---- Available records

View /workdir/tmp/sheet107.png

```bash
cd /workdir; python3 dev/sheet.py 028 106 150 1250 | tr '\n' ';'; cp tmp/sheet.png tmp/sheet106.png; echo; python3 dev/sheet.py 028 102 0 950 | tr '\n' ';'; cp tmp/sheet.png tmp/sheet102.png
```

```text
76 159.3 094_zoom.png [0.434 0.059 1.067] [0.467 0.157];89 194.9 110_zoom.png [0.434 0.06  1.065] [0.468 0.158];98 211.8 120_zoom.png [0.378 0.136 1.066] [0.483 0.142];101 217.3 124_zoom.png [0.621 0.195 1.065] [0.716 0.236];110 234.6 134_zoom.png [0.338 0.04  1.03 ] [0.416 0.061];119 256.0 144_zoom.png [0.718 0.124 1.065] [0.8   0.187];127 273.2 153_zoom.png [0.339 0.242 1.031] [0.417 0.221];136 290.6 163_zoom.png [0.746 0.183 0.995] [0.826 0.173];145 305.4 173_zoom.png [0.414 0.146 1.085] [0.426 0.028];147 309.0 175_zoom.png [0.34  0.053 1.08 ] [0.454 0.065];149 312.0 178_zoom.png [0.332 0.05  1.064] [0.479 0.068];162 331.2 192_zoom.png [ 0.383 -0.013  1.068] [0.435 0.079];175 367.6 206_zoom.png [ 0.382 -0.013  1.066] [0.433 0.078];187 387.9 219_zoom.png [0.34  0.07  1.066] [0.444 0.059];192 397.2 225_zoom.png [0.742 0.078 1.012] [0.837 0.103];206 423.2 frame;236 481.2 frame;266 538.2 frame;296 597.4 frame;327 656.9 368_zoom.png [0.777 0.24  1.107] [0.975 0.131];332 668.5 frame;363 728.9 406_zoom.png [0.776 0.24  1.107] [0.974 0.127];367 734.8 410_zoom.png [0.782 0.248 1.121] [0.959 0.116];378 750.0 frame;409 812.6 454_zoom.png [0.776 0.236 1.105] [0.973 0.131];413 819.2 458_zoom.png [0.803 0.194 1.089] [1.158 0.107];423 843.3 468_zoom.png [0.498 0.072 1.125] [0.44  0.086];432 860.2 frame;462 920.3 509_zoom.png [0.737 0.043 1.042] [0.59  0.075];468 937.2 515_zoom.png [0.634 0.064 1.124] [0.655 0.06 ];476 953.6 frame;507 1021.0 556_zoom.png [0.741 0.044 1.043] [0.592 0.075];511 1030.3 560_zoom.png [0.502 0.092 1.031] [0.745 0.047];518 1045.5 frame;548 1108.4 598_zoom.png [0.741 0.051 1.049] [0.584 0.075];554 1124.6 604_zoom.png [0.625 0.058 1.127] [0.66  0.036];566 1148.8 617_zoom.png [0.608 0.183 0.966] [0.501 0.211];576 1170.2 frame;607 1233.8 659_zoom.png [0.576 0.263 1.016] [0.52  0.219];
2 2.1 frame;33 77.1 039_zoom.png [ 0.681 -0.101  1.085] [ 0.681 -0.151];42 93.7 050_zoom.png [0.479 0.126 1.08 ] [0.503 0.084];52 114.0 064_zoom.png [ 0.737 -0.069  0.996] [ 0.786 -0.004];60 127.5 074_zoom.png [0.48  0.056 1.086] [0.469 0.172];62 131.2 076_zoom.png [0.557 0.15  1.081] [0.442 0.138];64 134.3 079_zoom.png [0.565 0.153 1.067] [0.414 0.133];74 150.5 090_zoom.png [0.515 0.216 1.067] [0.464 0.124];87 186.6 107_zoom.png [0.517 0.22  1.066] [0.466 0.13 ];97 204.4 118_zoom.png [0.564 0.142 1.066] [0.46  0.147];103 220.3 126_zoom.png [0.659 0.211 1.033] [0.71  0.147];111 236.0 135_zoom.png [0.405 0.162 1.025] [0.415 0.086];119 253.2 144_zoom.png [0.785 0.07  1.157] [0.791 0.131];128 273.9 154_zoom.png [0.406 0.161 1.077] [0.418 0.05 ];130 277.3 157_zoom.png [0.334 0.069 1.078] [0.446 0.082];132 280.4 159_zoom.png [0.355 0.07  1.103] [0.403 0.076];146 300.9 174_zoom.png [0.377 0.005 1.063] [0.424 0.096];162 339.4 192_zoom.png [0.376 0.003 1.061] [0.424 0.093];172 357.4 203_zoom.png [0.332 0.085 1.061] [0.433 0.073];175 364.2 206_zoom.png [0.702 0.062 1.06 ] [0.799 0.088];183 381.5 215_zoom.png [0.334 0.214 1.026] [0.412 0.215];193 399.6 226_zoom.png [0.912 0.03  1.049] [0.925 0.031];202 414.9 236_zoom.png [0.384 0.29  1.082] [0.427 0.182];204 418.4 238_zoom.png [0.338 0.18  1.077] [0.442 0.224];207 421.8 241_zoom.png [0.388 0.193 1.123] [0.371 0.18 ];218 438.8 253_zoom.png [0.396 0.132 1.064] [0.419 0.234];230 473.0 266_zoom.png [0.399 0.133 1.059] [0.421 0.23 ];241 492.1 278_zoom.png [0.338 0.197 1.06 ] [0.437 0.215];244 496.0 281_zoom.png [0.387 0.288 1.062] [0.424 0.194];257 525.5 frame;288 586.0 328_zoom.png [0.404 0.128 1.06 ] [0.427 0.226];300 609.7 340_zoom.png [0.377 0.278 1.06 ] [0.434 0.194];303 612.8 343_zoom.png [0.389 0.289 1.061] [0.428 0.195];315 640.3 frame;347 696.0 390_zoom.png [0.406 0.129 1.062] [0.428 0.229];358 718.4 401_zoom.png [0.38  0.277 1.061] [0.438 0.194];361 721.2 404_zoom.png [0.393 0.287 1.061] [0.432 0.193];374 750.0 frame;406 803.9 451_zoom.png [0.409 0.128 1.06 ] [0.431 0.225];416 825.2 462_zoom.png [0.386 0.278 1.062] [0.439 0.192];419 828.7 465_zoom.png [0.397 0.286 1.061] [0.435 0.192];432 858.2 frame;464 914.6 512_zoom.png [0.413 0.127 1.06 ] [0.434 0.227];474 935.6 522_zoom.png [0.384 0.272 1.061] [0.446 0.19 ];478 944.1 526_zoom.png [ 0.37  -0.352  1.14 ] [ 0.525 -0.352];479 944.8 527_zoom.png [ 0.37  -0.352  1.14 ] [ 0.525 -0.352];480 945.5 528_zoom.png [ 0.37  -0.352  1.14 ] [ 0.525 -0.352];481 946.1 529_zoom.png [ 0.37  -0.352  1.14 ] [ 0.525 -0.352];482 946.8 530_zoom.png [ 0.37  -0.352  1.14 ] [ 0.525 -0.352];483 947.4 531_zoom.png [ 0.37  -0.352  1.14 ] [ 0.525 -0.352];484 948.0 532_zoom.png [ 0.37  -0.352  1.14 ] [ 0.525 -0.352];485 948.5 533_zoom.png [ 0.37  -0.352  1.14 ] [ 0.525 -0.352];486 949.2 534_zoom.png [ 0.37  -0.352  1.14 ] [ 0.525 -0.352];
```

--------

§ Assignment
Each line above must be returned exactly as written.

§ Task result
View /workdir/tmp/sheet107.png

```bash
cd /workdir; python3 dev/sheet.py 028 106 150 1250 | tr '\n' ';'; cp tmp/sheet.png tmp/sheet106.png; echo; python3 dev/sheet.py 028 102 0 950 | tr '\n' ';'; cp tmp/sheet.png tmp/sheet102.png
```

```text
76 159.3 094_zoom.png [0.434 0.059 1.067] [0.467 0.157];89 194.9 110_zoom.png [0.434 0.06  1.065] [0.468 0.158];98 211.8 120_zoom.png [0.378 0.136 1.066] [0.483 0.142];101 217.3 124_zoom.png [0.621 0.195 1.065] [0.716 0.236];110 234.6 134_zoom.png [0.338 0.04  1.03 ] [0.416 0.061];119 256.0 144_zoom.png [0.718 0.124 1.065] [0.8   0.187];127 273.2 153_zoom.png [0.339 0.242 1.031] [0.417 0.221];136 290.6 163_zoom.png [0.746 0.183 0.995] [0.826 0.173];145 305.4 173_zoom.png [0.414 0.146 1.085] [0.426 0.028];147 309.0 175_zoom.png [0.34  0.053 1.08 ] [0.454 0.065];149 312.0 178_zoom.png [0.332 0.05  1.064] [0.479 0.068];162 331.2 192_zoom.png [ 0.383 -0.013  1.068] [0.435 0.079];175 367.6 206_zoom.png [ 0.382 -0.013  1.066] [0.433 0.078];187 387.9 219_zoom.png [0.34  0.07  1.066] [0.444 0.059];192 397.2 225_zoom.png [0.742 0.078 1.012] [0.837 0.103];206 423.2 frame;236 481.2 frame;266 538.2 frame;296 597.4 frame;327 656.9 368_zoom.png [0.777 0.24  1.107] [0.975 0.131];332 668.5 frame;363 728.9 406_zoom.png [0.776 0.24  1.107] [0.974 0.127];367 734.8 410_zoom.png [0.782 0.248 1.121] [0.959 0.116];378 750.0 frame;409 812.6 454_zoom.png [0.776 0.236 1.105] [0.973 0.131];413 819.2 458_zoom.png [0.803 0.194 1.089] [1.158 0.107];423 843.3 468_zoom.png [0.498 0.072 1.125] [0.44  0.086];432 860.2 frame;462 920.3 509_zoom.png [0.737 0.043 1.042] [0.59  0.075];468 937.2 515_zoom.png [0.634 0.064 1.124] [0.655 0.06 ];476 953.6 frame;507 1021.0 556_zoom.png [0.741 0.044 1.043] [0.592 0.075];511 1030.3 560_zoom.png [0.502 0.092 1.031] [0.745 0.047];518 1045.5 frame;548 1108.4 598_zoom.png [0.741 0.051 1.049] [0.584 0.075];554 1124.6 604_zoom.png [0.625 0.058 1.127] [0.66  0.036];566 1148.8 617_zoom.png [0.608 0.183 0.966] [0.501 0.211];576 1170.2 frame;607 1233.8 659_zoom.png [0.576 0.263 1.016] [0.52  0.219];
2 2.1 frame;33 77.1 039_zoom.png [ 0.681 -0.101  1.085] [ 0.681 -0.151];42 93.7 050_zoom.png [0.479 0.126 1.08 ] [0.503 0.084];52 114.0 064_zoom.png [ 0.737 -0.069  0.996] [ 0.786 -0.004];60 127.5 074_zoom.png [0.48  0.056 1.086] [0.469 0.172];62 131.2 076_zoom.png [0.557 0.15  1.081] [0.442 0.138];64 134.3 079_zoom.png [0.565 0.153 1.067] [0.414 0.133];74 150.5 090_zoom.png [0.515 0.216 1.067] [0.464 0.124];87 186.6 107_zoom.png [0.517 0.22  1.066] [0.466 0.13 ];97 204.4 118_zoom.png [0.564 0.142 1.066] [0.46  0.147];103 220.3 126_zoom.png [0.659 0.211 1.033] [0.71  0.147];111 236.0 135_zoom.png [0.405 0.162 1.025] [0.415 0.086];119 253.2 144_zoom.png [0.785 0.07  1.157] [0.791 0.131];128 273.9 154_zoom.png [0.406 0.161 1.077] [0.418 0.05 ];130 277.3 157_zoom.png [0.334 0.069 1.078] [0.446 0.082];132 280.4 159_zoom.png [0.355 0.07  1.103] [0.403 0.076];146 300.9 174_zoom.png [0.377 0.005 1.063] [0.424 0.096];162 339.4 192_zoom.png [0.376 0.003 1.061] [0.424 0.093];172 357.4 203_zoom.png [0.332 0.085 1.061] [0.433 0.073];175 364.2 206_zoom.png [0.702 0.062 1.06 ] [0.799 0.088];183 381.5 215_zoom.png [0.334 0.214 1.026] [0.412 0.215];193 399.6 226_zoom.png [0.912 0.03  1.049] [0.925 0.031];202 414.9 236_zoom.png [0.384 0.29  1.082] [0.427 0.182];204 418.4 238_zoom.png [0.338 0.18  1.077] [0.442 0.224];207 421.8 241_zoom.png [0.388 0.193 1.123] [0.371 0.18 ];218 438.8 253_zoom.png [0.396 0.132 1.064] [0.419 0.234];230 473.0 266_zoom.png [0.399 0.133 1.059] [0.421 0.23 ];241 492.1 278_zoom.png [0.338 0.197 1.06 ] [0.437 0.215];244 496.0 281_zoom.png [0.387 0.288 1.062] [0.424 0.194];257 525.5 frame;288 586.0 328_zoom.png [0.404 0.128 1.06 ] [0.427 0.226];300 609.7 340_zoom.png [0.377 0.278 1.06 ] [0.434 0.194];303 612.8 343_zoom.png [0.389 0.289 1.061] [0.428 0.195];315 640.3 frame;347 696.0 390_zoom.png [0.406 0.129 1.062] [0.428 0.229];358 718.4 401_zoom.png [0.38  0.277 1.061] [0.438 0.194];361 721.2 404_zoom.png [0.393 0.287 1.061] [0.432 0.193];374 750.0 frame;406 803.9 451_zoom.png [0.409 0.128 1.06 ] [0.431 0.225];416 825.2 462_zoom.png [0.386 0.278 1.062] [0.439 0.192];419 828.7 465_zoom.png [0.397 0.286 1.061] [0.435 0.192];432 858.2 frame;464 914.6 512_zoom.png [0.413 0.127 1.06 ] [0.434 0.227];474 935.6 522_zoom.png [0.384 0.272 1.061] [0.446 0.19 ];478 944.1 526_zoom.png [ 0.37  -0.352  1.14 ] [ 0.525 -0.352];479 944.8 527_zoom.png [ 0.37  -0.352  1.14 ] [ 0.525 -0.352];480 945.5 528_zoom.png [ 0.37  -0.352  1.14 ] [ 0.525 -0.352];481 946.1 529_zoom.png [ 0.37  -0.352  1.14 ] [ 0.525 -0.352];482 946.8 530_zoom.png [ 0.37  -0.352  1.14 ] [ 0.525 -0.352];483 947.4 531_zoom.png [ 0.37  -0.352  1.14 ] [ 0.525 -0.352];484 948.0 532_zoom.png [ 0.37  -0.352  1.14 ] [ 0.525 -0.352];485 948.5 533_zoom.png [ 0.37  -0.352  1.14 ] [ 0.525 -0.352];486 949.2 534_zoom.png [ 0.37  -0.352  1.14 ] [ 0.525 -0.352];
```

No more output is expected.